Ahn and coworkers have investigated the putative antioxidant activity of PBE against CCl4-induced hepatic oxidative damage in Sprague-Dawley rats. A single oral dose of CCl4 (1.25 mL/kg) produced significantly increased levels of serum aminotransferase and alanine aminotransferase activities, increased malondialdehyde concentration, reduced glutathione content, and decreased catalase, superoxide dismutase and glutathione -S-transferase activities in the hepatic tissues. Results of this study showed that administration of Pycnogenol® (10 or 20 mg/kg) improved CCl4-induced hepatic injury, as evidenced by the decline of serum aminotransferase and alanine aminotransferase activities in a dose dependent manner, reduction of malondialdehyde concentration, and enhancement of glutathione levels and catalase, superoxide dismutase and glutathione-S-transferase activities in hepatic tissues, indicating that administration of Pycnogenol® efficiently prevents the CCl4-induced oxidative damage in rats(28). In another study, after administration of Pycnogenol®, the glutathione (GSH) and GSH-disulphide reductase (GSSG-R) ratio, the activities of endogenous antioxidant enzymes (SOD, CAT, GSH-Px, GSSG-R), and the activity of γ-glutamyl transpeptidase and enzyme in the pathway of glutathione synthesis were increased in streptozotocin-induced diabetic rats(27). Moreover, it was reported that the consumption of Pycnogenol® alone or in combination with beta-carotene may lead to an increase in activity of GSSG-R. Decreased retinal γ-GT activity in diabetic rats and elevated activity of superoxide dismutase in diabetic retina due to the oxidative stress were normalized by Pycnogenol® and beta-carotene combination(29,30).
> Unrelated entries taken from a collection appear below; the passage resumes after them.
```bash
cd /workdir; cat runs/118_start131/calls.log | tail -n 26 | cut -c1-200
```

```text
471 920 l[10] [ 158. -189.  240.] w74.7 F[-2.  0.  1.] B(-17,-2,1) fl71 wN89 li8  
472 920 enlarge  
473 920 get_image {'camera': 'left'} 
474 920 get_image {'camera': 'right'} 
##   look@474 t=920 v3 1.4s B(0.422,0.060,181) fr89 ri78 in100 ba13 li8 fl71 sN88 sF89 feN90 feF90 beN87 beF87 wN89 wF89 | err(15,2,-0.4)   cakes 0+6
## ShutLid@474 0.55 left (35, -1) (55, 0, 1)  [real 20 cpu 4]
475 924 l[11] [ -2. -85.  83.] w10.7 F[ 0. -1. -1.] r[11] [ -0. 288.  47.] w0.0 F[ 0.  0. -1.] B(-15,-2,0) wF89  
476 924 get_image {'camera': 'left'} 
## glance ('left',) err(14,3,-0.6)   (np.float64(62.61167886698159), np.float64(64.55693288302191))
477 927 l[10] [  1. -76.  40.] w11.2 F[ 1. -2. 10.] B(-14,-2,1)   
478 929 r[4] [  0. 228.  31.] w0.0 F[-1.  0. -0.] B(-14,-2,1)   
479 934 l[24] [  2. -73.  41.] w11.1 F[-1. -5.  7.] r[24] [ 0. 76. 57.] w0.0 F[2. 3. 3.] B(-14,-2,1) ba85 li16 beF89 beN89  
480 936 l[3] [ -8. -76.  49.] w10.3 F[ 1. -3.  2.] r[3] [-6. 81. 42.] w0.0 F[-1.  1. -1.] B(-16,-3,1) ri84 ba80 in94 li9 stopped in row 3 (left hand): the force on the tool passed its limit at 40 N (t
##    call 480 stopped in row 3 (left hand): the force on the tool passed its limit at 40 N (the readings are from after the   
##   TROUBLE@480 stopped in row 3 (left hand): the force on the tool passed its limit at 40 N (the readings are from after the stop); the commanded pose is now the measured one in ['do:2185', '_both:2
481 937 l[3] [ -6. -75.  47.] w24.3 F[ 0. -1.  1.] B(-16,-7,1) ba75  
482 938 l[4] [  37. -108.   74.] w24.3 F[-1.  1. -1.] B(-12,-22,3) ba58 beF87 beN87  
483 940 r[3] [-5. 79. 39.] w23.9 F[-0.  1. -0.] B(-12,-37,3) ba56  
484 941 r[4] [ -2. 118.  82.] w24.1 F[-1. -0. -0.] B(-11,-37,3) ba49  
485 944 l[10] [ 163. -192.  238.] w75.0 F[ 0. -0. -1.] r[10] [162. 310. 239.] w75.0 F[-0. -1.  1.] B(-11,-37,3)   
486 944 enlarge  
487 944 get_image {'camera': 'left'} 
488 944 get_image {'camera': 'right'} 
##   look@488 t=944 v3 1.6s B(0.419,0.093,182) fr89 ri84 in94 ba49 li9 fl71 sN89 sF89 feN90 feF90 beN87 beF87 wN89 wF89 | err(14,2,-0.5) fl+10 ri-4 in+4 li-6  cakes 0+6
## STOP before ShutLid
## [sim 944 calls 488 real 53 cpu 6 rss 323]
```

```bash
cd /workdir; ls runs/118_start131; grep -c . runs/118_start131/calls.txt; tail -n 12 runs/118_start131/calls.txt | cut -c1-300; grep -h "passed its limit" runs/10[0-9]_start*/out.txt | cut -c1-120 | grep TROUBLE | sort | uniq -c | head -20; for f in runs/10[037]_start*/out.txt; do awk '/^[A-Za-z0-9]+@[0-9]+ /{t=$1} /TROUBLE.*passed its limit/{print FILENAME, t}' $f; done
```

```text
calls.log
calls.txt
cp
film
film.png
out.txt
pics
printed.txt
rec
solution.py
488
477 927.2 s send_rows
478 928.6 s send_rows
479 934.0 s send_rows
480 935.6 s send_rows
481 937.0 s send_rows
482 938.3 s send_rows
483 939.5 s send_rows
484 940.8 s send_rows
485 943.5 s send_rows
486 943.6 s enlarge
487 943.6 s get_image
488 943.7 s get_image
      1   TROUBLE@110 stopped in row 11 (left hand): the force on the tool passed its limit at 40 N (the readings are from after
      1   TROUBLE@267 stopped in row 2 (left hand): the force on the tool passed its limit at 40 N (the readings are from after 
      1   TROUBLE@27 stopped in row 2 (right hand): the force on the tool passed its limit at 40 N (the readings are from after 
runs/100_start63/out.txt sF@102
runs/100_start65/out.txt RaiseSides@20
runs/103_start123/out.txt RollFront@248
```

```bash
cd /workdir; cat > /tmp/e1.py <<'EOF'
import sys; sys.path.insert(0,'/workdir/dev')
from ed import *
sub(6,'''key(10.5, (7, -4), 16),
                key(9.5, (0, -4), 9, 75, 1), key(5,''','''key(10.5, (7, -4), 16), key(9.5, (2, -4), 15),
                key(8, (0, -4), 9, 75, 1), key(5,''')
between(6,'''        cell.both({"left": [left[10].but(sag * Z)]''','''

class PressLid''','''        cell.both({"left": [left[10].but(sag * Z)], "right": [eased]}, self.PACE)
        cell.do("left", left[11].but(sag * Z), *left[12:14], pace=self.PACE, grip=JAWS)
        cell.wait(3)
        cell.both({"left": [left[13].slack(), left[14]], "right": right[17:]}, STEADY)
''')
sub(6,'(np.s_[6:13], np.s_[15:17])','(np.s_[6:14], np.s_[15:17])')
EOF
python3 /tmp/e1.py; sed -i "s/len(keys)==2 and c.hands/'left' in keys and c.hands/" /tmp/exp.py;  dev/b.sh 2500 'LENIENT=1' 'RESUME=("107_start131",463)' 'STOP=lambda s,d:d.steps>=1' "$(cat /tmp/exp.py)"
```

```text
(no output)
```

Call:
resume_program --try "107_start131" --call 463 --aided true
Polyphenols containing PBE were found to have scavenging activity against reactive oxygen and nitrogen species. Decreased nitrogen monoxide (NO) generation due to the scavenging activity against reactive oxygen species and NO, inhibition of iNOS activity, and inhibition of iNOS-mRNA expression were noticed. PBE was shown to have scavenging activities against reactive oxygen species in macrophages and blocks the activation of NF-kappaB and activator protein-1, and inhibits the expression of pro-inflammatory cytokine IL-1, vascular cell adhesion molecule-1 and intracellular adhesion molecule-1(31). It has also been reported that PBE inhibited TNF-α secretion, nuclear factor (NF)-kappaB-dependent gene expression, and MMP-9 release from lipopolysaccharide-stimulated monocytes (mouse leukemic macrophage cell line, RAW 264.7)(3234).

Anti-inflammatory effects

Several in vitro studies have revealed that PBE has anti-inflammatory effects and inhibits the initiation of inflammation by preventing the release of pro-inflammatory mediators regulated by oxidative stress. PBE inhibits the pro-inflammatory mediators in keratinocytes (epidermal cells), leukocytes, and endothelial cells(32,35,36). Furthermore, an in vitro study has shown that PBE and its metabolites inhibit the release of tissue destroying enzymes (matrix metalloprotein-ases) collagenase, elastase, and gelatinase from inflammatory cells(33). It has also reported that after oral intake of PBE, the enzymatic activity of Cyclo-oxygenase (COX-1 and COX-2) in serum samples of human volunteers was inhibited. Cyclo-oxygenase is responsible for formation of biological mediators, such as prostaglandins, prosta-cyclin, and thromboxane. Pharmacological Inhibition of this enzyme can provide relief from the symptoms of inflammation and pain(37).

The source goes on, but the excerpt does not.